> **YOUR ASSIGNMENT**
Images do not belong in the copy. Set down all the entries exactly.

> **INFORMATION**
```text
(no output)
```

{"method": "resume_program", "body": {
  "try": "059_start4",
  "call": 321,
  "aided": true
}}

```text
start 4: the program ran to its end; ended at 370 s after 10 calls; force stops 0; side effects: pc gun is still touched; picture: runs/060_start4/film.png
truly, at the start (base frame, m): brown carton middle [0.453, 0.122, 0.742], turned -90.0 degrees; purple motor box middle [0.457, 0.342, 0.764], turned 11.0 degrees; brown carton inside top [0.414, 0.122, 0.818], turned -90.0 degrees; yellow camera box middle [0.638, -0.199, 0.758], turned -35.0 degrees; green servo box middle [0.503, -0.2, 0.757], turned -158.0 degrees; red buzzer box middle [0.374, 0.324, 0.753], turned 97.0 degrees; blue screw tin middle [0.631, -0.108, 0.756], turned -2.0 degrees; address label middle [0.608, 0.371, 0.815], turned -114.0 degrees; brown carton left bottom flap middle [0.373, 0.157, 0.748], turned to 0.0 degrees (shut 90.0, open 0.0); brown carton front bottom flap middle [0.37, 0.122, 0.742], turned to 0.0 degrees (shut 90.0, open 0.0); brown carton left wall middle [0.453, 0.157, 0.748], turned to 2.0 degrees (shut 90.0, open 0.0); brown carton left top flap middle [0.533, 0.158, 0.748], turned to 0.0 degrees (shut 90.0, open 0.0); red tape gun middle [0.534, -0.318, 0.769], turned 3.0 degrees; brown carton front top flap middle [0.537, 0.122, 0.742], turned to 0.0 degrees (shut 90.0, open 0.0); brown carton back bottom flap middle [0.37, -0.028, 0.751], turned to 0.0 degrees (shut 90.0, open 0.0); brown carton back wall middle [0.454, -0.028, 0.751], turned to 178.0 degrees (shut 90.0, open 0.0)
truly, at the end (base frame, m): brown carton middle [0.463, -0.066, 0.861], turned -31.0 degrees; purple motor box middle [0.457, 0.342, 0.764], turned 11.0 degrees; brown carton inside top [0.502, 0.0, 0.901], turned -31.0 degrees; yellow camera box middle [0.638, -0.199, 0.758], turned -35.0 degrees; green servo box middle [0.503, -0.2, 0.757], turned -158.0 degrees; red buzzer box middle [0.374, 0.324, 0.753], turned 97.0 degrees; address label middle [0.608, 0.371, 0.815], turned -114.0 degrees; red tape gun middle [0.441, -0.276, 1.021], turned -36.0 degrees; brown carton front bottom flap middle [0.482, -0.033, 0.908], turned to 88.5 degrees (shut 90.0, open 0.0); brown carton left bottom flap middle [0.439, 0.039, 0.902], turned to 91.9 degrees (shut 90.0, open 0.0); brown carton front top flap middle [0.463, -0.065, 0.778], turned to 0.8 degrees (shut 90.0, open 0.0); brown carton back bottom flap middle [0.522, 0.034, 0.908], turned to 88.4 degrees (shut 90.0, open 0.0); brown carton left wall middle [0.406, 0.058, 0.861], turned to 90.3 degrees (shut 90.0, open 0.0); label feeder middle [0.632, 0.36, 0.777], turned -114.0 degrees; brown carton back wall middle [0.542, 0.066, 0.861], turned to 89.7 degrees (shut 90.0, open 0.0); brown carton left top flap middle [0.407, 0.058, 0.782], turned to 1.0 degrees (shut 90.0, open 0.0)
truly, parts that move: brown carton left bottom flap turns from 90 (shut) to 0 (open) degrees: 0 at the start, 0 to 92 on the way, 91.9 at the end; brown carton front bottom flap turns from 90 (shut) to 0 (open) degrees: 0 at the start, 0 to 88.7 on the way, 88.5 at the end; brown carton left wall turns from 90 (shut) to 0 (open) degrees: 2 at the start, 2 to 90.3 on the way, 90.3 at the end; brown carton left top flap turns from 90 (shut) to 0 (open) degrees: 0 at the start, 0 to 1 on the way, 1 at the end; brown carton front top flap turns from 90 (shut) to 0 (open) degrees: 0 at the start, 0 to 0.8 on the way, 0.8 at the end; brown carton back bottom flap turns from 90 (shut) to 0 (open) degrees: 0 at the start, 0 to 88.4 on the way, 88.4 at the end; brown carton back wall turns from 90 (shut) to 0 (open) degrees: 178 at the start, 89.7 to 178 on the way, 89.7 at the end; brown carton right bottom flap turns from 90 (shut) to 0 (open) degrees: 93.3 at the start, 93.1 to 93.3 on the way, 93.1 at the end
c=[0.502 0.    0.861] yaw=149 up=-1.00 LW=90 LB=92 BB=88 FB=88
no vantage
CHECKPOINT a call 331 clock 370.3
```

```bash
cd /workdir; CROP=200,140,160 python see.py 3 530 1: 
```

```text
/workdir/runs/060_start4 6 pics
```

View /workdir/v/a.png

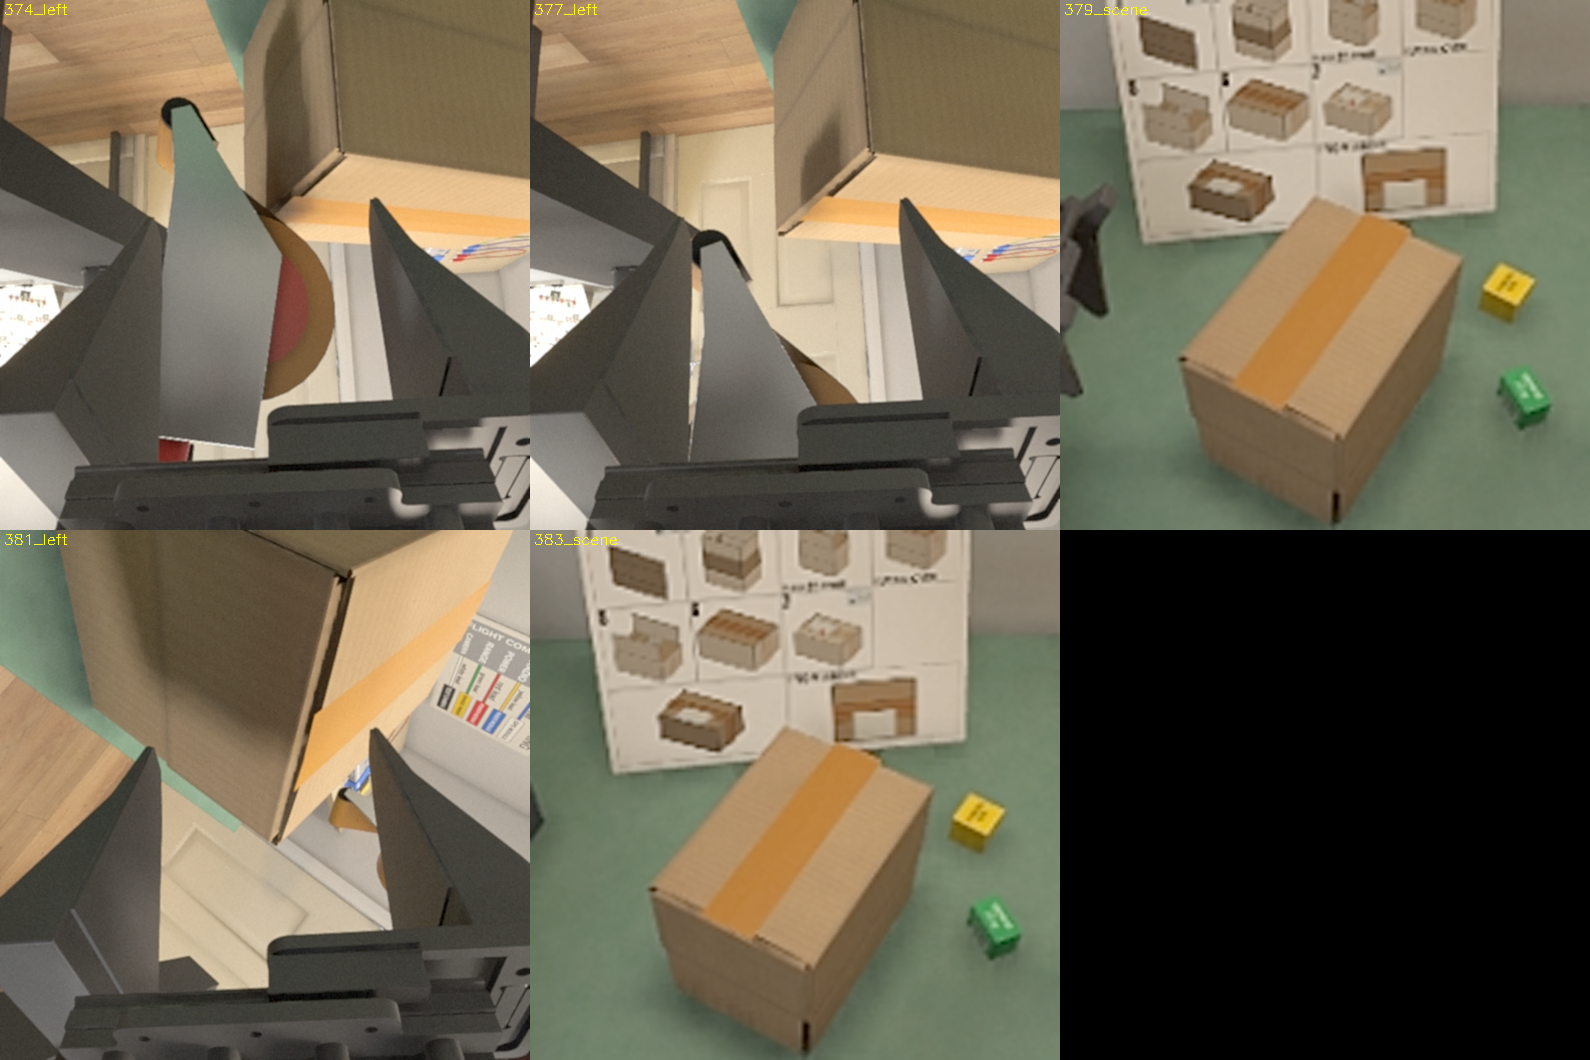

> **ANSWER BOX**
```text
(no output)
```

{"method": "resume_program", "body": {
  "try": "059_start4",
  "call": 321,
  "aided": true
}}

```text
start 4: the program ran to its end; ended at 370 s after 10 calls; force stops 0; side effects: pc gun is still touched; picture: runs/060_start4/film.png
truly, at the start (base frame, m): brown carton middle [0.453, 0.122, 0.742], turned -90.0 degrees; purple motor box middle [0.457, 0.342, 0.764], turned 11.0 degrees; brown carton inside top [0.414, 0.122, 0.818], turned -90.0 degrees; yellow camera box middle [0.638, -0.199, 0.758], turned -35.0 degrees; green servo box middle [0.503, -0.2, 0.757], turned -158.0 degrees; red buzzer box middle [0.374, 0.324, 0.753], turned 97.0 degrees; blue screw tin middle [0.631, -0.108, 0.756], turned -2.0 degrees; address label middle [0.608, 0.371, 0.815], turned -114.0 degrees; brown carton left bottom flap middle [0.373, 0.157, 0.748], turned to 0.0 degrees (shut 90.0, open 0.0); brown carton front bottom flap middle [0.37, 0.122, 0.742], turned to 0.0 degrees (shut 90.0, open 0.0); brown carton left wall middle [0.453, 0.157, 0.748], turned to 2.0 degrees (shut 90.0, open 0.0); brown carton left top flap middle [0.533, 0.158, 0.748], turned to 0.0 degrees (shut 90.0, open 0.0); red tape gun middle [0.534, -0.318, 0.769], turned 3.0 degrees; brown carton front top flap middle [0.537, 0.122, 0.742], turned to 0.0 degrees (shut 90.0, open 0.0); brown carton back bottom flap middle [0.37, -0.028, 0.751], turned to 0.0 degrees (shut 90.0, open 0.0); brown carton back wall middle [0.454, -0.028, 0.751], turned to 178.0 degrees (shut 90.0, open 0.0)
truly, at the end (base frame, m): brown carton middle [0.463, -0.066, 0.861], turned -31.0 degrees; purple motor box middle [0.457, 0.342, 0.764], turned 11.0 degrees; brown carton inside top [0.502, 0.0, 0.901], turned -31.0 degrees; yellow camera box middle [0.638, -0.199, 0.758], turned -35.0 degrees; green servo box middle [0.503, -0.2, 0.757], turned -158.0 degrees; red buzzer box middle [0.374, 0.324, 0.753], turned 97.0 degrees; address label middle [0.608, 0.371, 0.815], turned -114.0 degrees; red tape gun middle [0.441, -0.276, 1.021], turned -36.0 degrees; brown carton front bottom flap middle [0.482, -0.033, 0.908], turned to 88.5 degrees (shut 90.0, open 0.0); brown carton left bottom flap middle [0.439, 0.039, 0.902], turned to 91.9 degrees (shut 90.0, open 0.0); brown carton front top flap middle [0.463, -0.065, 0.778], turned to 0.8 degrees (shut 90.0, open 0.0); brown carton back bottom flap middle [0.522, 0.034, 0.908], turned to 88.4 degrees (shut 90.0, open 0.0); brown carton left wall middle [0.406, 0.058, 0.861], turned to 90.3 degrees (shut 90.0, open 0.0); label feeder middle [0.632, 0.36, 0.777], turned -114.0 degrees; brown carton back wall middle [0.542, 0.066, 0.861], turned to 89.7 degrees (shut 90.0, open 0.0); brown carton left top flap middle [0.407, 0.058, 0.782], turned to 1.0 degrees (shut 90.0, open 0.0)
truly, parts that move: brown carton left bottom flap turns from 90 (shut) to 0 (open) degrees: 0 at the start, 0 to 92 on the way, 91.9 at the end; brown carton front bottom flap turns from 90 (shut) to 0 (open) degrees: 0 at the start, 0 to 88.7 on the way, 88.5 at the end; brown carton left wall turns from 90 (shut) to 0 (open) degrees: 2 at the start, 2 to 90.3 on the way, 90.3 at the end; brown carton left top flap turns from 90 (shut) to 0 (open) degrees: 0 at the start, 0 to 1 on the way, 1 at the end; brown carton front top flap turns from 90 (shut) to 0 (open) degrees: 0 at the start, 0 to 0.8 on the way, 0.8 at the end; brown carton back bottom flap turns from 90 (shut) to 0 (open) degrees: 0 at the start, 0 to 88.4 on the way, 88.4 at the end; brown carton back wall turns from 90 (shut) to 0 (open) degrees: 178 at the start, 89.7 to 178 on the way, 89.7 at the end; brown carton right bottom flap turns from 90 (shut) to 0 (open) degrees: 93.3 at the start, 93.1 to 93.3 on the way, 93.1 at the end
c=[0.502 0.    0.861] yaw=149 up=-1.00 LW=90 LB=92 BB=88 FB=88
no vantage
CHECKPOINT a call 331 clock 370.3
```

```bash
cd /workdir; CROP=200,140,160 python see.py 3 530 1: 
```

```text
/workdir/runs/060_start4 6 pics
```

View /workdir/v/a.png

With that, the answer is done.